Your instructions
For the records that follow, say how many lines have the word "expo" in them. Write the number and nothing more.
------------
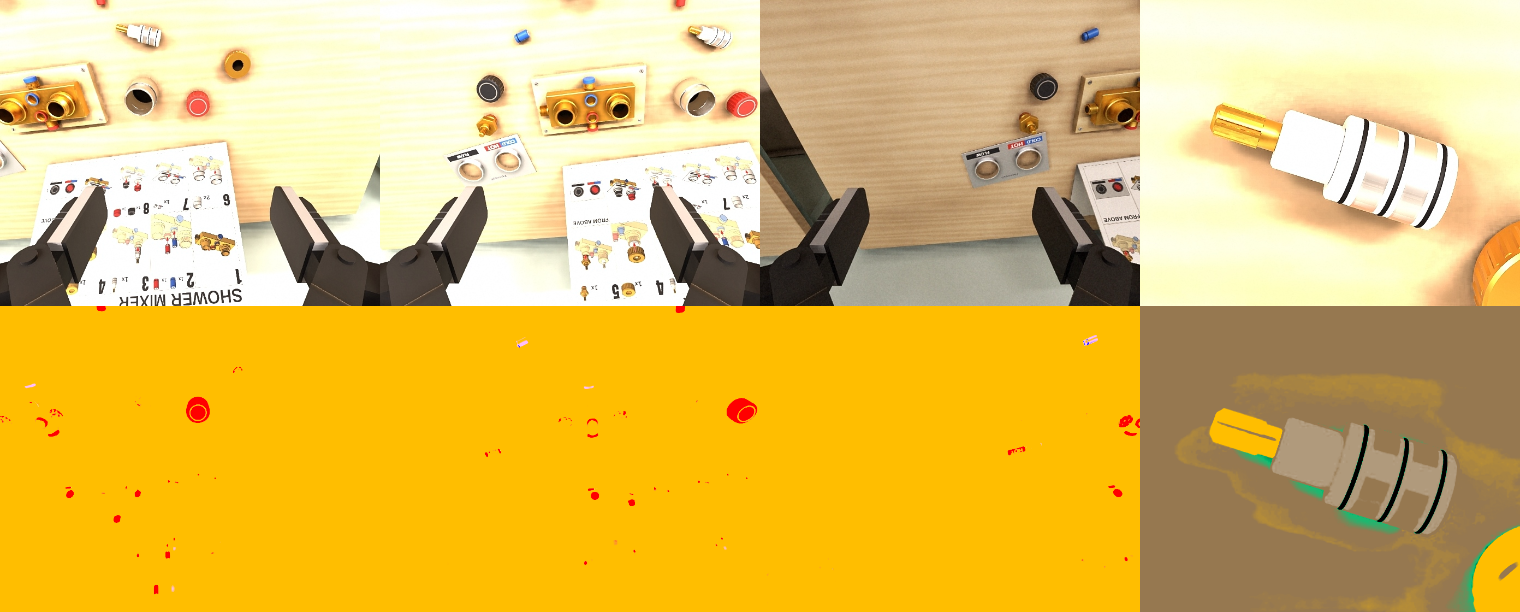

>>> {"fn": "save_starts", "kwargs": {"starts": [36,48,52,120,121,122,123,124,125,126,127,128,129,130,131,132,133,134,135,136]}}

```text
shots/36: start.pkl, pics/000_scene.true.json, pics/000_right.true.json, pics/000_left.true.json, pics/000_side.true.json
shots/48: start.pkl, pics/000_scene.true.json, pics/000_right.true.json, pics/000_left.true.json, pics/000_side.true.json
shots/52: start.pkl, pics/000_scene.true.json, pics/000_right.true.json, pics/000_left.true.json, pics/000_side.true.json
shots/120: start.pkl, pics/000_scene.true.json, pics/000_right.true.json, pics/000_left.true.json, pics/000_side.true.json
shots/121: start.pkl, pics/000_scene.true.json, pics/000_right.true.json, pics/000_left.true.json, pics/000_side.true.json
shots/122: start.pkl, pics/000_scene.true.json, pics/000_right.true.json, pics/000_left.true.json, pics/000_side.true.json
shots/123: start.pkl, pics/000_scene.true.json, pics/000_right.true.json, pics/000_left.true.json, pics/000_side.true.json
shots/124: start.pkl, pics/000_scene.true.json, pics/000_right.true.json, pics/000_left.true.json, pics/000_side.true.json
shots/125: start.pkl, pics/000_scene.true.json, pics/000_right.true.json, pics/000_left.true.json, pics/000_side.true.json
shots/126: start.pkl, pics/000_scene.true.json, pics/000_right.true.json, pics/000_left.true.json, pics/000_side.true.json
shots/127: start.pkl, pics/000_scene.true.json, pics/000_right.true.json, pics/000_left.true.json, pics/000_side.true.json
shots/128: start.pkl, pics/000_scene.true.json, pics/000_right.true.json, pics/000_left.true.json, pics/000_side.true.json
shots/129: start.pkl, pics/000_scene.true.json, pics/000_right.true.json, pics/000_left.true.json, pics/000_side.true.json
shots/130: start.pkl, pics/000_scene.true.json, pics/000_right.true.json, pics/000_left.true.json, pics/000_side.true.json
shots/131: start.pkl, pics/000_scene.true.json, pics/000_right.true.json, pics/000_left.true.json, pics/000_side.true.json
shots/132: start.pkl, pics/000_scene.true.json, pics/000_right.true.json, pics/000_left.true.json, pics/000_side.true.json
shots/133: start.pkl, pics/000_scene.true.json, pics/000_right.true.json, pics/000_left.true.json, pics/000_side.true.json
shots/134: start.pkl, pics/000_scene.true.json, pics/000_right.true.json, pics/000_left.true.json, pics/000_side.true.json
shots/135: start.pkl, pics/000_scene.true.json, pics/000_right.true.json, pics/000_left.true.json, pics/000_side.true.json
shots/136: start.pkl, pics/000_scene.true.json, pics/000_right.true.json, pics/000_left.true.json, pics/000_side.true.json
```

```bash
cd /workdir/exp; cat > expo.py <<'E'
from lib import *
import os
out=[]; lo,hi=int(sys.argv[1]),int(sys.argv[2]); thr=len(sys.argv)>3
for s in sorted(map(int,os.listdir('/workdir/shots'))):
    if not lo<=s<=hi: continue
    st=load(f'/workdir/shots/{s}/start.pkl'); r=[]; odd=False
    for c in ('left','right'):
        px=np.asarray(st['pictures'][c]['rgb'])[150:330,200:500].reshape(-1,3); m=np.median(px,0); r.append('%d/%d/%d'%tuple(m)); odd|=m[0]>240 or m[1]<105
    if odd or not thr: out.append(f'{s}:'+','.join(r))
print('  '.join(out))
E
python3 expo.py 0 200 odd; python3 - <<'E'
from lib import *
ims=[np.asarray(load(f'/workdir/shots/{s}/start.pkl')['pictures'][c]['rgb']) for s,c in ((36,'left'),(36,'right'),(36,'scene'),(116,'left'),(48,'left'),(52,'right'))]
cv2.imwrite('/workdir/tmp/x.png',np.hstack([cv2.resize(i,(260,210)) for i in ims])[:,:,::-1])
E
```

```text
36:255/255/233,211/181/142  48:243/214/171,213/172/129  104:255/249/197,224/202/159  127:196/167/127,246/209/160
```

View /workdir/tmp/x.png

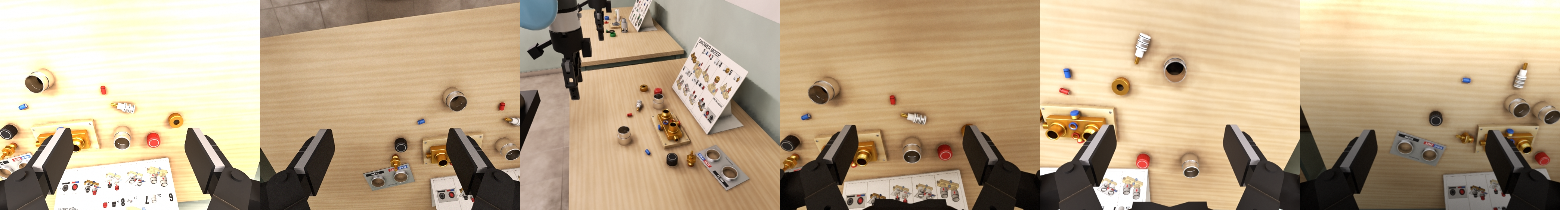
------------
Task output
2